Thread: DROP USER weirdness in 7.2.1

DROP USER weirdness in 7.2.1

From
Daniel Kalchev
Date:
I have encountered unexpected behavior of DROP USER in 7.2.1.

One would normally expect, that when DROP USER someuser is issued, all 
associated data structures will be readjusted, especially ownership and access 
rights.

This however does not happen.

After droping an user, that had ownership of tables, pg_dump complains :

[...]
pg_dump: WARNING: owner of data type table_one appears to be invalid
pg_dump: WARNING: owner of table "some_seq" appears to be invalid
[...]

The access rights to those tables remain

database=# \z table_oneAccess privileges for database "customer"   Table    |      Access privileges       
-------------+------------------------------table_one | {=,98=arwdRxt,maria=arwdRxt}
(1 row)

There is no way to remove rights of this 'user' 98 using REVOKE etc.

Perhaps full dump/reload will remove the rights, because that user will not be 
found, but restore may fail due to the error conditions.

Any resolution for this?

Regards,
Daniel



Re: DROP USER weirdness in 7.2.1

From
Peter Eisentraut
Date:
Daniel Kalchev writes:

> One would normally expect, that when DROP USER someuser is issued, all
> associated data structures will be readjusted, especially ownership and access
> rights.

Perhaps, but the documentation states otherwise.

> There is no way to remove rights of this 'user' 98 using REVOKE etc.
>
> Perhaps full dump/reload will remove the rights, because that user will not be
> found, but restore may fail due to the error conditions.
>
> Any resolution for this?

Recreate the user with the given ID and drop the objects manually.

-- 
Peter Eisentraut   peter_e@gmx.net



Re: DROP USER weirdness in 7.2.1

From
Daniel Kalchev
Date:
>>>Peter Eisentraut said:> Daniel Kalchev writes:> > > One would normally expect, that when DROP USER someuser is
issued,all> > associated data structures will be readjusted, especially ownership and ac    cess> > rights.> > Perhaps,
butthe documentation states otherwise.> 
 
[...]> > Any resolution for this?> > Recreate the user with the given ID and drop the objects manually.

I was able to modify ownership of all tables using ALTER TABLE. However, the 
associated pg_toastXXXX tables still remain with the wrong ownership.

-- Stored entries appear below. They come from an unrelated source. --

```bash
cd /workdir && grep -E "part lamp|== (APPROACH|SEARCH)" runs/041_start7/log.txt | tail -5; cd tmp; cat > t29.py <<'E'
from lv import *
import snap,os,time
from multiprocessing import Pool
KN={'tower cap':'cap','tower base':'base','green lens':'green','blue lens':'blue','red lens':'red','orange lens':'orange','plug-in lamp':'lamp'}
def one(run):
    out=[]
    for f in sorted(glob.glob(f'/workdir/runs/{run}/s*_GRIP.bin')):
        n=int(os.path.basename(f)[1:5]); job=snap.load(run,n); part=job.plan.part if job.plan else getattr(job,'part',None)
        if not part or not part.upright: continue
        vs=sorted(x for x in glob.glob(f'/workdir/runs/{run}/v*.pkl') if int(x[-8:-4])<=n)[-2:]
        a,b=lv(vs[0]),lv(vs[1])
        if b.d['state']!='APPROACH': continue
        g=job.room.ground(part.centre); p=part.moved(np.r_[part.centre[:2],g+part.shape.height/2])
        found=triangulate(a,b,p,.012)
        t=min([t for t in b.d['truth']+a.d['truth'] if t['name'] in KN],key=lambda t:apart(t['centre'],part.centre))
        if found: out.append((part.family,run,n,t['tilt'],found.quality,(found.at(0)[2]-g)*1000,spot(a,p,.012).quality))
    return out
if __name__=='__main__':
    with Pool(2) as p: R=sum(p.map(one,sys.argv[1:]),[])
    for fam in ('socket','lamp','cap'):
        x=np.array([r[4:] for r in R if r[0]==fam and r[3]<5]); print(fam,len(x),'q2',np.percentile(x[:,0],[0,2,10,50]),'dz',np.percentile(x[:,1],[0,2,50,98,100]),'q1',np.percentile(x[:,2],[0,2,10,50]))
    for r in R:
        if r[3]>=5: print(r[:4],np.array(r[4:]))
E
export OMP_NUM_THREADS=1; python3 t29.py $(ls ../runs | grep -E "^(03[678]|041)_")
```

In my case, I had to recreate the user, because it had to have rights in a 
different database within the same postgres installation... Nevertheless, it 
would be much more convenient, if ALL rights associated with the particular 
users are dropped when the user is dropped and eventually all orphaned objects 
have their owner set to the DBA (postgres).

It is not too difficult to imagine, that in real-world database installation 
users would need to be created and dropped.